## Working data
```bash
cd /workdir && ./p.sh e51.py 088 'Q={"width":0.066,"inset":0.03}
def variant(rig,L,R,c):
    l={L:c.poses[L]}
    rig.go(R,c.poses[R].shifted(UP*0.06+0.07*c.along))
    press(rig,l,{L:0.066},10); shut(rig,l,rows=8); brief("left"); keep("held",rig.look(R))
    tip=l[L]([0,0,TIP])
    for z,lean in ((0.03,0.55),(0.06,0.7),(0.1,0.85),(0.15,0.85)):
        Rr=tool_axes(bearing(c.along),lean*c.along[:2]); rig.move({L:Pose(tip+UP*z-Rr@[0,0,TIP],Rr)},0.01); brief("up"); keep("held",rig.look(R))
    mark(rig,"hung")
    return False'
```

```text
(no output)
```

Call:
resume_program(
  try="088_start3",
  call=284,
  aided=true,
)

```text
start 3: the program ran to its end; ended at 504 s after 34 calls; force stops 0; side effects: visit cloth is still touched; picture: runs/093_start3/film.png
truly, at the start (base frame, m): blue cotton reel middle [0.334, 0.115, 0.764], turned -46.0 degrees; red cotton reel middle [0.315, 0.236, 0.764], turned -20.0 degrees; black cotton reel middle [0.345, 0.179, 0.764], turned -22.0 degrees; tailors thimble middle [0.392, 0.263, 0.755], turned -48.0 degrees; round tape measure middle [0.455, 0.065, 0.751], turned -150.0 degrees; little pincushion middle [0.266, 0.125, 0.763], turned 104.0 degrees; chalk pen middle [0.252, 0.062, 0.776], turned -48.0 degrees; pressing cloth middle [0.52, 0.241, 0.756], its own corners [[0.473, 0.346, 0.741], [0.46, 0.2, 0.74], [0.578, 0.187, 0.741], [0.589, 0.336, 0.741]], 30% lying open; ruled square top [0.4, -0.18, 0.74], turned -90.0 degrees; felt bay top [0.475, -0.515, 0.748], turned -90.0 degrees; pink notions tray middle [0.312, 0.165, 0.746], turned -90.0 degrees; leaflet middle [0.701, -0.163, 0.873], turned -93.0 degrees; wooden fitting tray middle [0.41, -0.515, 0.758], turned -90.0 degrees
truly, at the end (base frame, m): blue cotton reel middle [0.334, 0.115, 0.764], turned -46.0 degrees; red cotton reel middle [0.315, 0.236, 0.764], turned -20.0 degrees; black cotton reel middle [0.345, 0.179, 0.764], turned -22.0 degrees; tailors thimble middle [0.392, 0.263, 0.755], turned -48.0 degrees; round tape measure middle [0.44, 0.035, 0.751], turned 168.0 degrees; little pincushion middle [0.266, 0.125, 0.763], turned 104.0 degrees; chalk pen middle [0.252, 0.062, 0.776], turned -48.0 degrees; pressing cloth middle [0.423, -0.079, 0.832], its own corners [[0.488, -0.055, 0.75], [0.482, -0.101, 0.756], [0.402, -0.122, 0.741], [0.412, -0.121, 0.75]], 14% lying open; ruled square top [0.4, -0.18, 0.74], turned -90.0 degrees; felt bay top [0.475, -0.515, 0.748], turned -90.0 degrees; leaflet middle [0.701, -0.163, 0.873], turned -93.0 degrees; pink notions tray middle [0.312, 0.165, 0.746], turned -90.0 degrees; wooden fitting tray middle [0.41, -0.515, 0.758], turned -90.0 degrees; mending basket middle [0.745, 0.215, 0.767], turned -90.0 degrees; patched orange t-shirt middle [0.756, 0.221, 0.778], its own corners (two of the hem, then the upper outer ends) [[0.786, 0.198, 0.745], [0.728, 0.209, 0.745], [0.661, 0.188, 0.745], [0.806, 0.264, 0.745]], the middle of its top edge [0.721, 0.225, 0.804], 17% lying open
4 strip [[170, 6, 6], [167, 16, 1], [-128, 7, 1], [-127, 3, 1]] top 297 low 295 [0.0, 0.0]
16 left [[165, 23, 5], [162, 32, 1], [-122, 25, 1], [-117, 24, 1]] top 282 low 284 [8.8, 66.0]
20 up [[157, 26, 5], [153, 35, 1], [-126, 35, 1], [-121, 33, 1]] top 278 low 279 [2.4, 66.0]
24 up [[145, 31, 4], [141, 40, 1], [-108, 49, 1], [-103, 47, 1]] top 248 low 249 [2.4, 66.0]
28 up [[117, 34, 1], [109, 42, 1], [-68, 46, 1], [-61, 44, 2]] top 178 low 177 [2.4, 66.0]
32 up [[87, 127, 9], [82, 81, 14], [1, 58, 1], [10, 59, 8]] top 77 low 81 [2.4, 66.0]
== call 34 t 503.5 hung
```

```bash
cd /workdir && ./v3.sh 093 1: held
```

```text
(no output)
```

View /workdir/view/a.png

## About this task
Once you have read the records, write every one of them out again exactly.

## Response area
```bash
cd /workdir && ./p.sh e51.py 088 'Q={"width":0.066,"inset":0.03}
def variant(rig,L,R,c):
    l={L:c.poses[L]}
    rig.go(R,c.poses[R].shifted(UP*0.06+0.07*c.along))
    press(rig,l,{L:0.066},10); shut(rig,l,rows=8); brief("left"); keep("held",rig.look(R))
    tip=l[L]([0,0,TIP])
    for z,lean in ((0.03,0.55),(0.06,0.7),(0.1,0.85),(0.15,0.85)):
        Rr=tool_axes(bearing(c.along),lean*c.along[:2]); rig.move({L:Pose(tip+UP*z-Rr@[0,0,TIP],Rr)},0.01); brief("up"); keep("held",rig.look(R))
    mark(rig,"hung")
    return False'
```

```text
(no output)
```

Call:
resume_program(
  try="088_start3",
  call=284,
  aided=true,
)

```text
start 3: the program ran to its end; ended at 504 s after 34 calls; force stops 0; side effects: visit cloth is still touched; picture: runs/093_start3/film.png
truly, at the start (base frame, m): blue cotton reel middle [0.334, 0.115, 0.764], turned -46.0 degrees; red cotton reel middle [0.315, 0.236, 0.764], turned -20.0 degrees; black cotton reel middle [0.345, 0.179, 0.764], turned -22.0 degrees; tailors thimble middle [0.392, 0.263, 0.755], turned -48.0 degrees; round tape measure middle [0.455, 0.065, 0.751], turned -150.0 degrees; little pincushion middle [0.266, 0.125, 0.763], turned 104.0 degrees; chalk pen middle [0.252, 0.062, 0.776], turned -48.0 degrees; pressing cloth middle [0.52, 0.241, 0.756], its own corners [[0.473, 0.346, 0.741], [0.46, 0.2, 0.74], [0.578, 0.187, 0.741], [0.589, 0.336, 0.741]], 30% lying open; ruled square top [0.4, -0.18, 0.74], turned -90.0 degrees; felt bay top [0.475, -0.515, 0.748], turned -90.0 degrees; pink notions tray middle [0.312, 0.165, 0.746], turned -90.0 degrees; leaflet middle [0.701, -0.163, 0.873], turned -93.0 degrees; wooden fitting tray middle [0.41, -0.515, 0.758], turned -90.0 degrees
truly, at the end (base frame, m): blue cotton reel middle [0.334, 0.115, 0.764], turned -46.0 degrees; red cotton reel middle [0.315, 0.236, 0.764], turned -20.0 degrees; black cotton reel middle [0.345, 0.179, 0.764], turned -22.0 degrees; tailors thimble middle [0.392, 0.263, 0.755], turned -48.0 degrees; round tape measure middle [0.44, 0.035, 0.751], turned 168.0 degrees; little pincushion middle [0.266, 0.125, 0.763], turned 104.0 degrees; chalk pen middle [0.252, 0.062, 0.776], turned -48.0 degrees; pressing cloth middle [0.423, -0.079, 0.832], its own corners [[0.488, -0.055, 0.75], [0.482, -0.101, 0.756], [0.402, -0.122, 0.741], [0.412, -0.121, 0.75]], 14% lying open; ruled square top [0.4, -0.18, 0.74], turned -90.0 degrees; felt bay top [0.475, -0.515, 0.748], turned -90.0 degrees; leaflet middle [0.701, -0.163, 0.873], turned -93.0 degrees; pink notions tray middle [0.312, 0.165, 0.746], turned -90.0 degrees; wooden fitting tray middle [0.41, -0.515, 0.758], turned -90.0 degrees; mending basket middle [0.745, 0.215, 0.767], turned -90.0 degrees; patched orange t-shirt middle [0.756, 0.221, 0.778], its own corners (two of the hem, then the upper outer ends) [[0.786, 0.198, 0.745], [0.728, 0.209, 0.745], [0.661, 0.188, 0.745], [0.806, 0.264, 0.745]], the middle of its top edge [0.721, 0.225, 0.804], 17% lying open
4 strip [[170, 6, 6], [167, 16, 1], [-128, 7, 1], [-127, 3, 1]] top 297 low 295 [0.0, 0.0]
16 left [[165, 23, 5], [162, 32, 1], [-122, 25, 1], [-117, 24, 1]] top 282 low 284 [8.8, 66.0]
20 up [[157, 26, 5], [153, 35, 1], [-126, 35, 1], [-121, 33, 1]] top 278 low 279 [2.4, 66.0]
24 up [[145, 31, 4], [141, 40, 1], [-108, 49, 1], [-103, 47, 1]] top 248 low 249 [2.4, 66.0]
28 up [[117, 34, 1], [109, 42, 1], [-68, 46, 1], [-61, 44, 2]] top 178 low 177 [2.4, 66.0]
32 up [[87, 127, 9], [82, 81, 14], [1, 58, 1], [10, 59, 8]] top 77 low 81 [2.4, 66.0]
== call 34 t 503.5 hung
```

```bash
cd /workdir && ./v3.sh 093 1: held
```

```text
(no output)
```

View /workdir/view/a.png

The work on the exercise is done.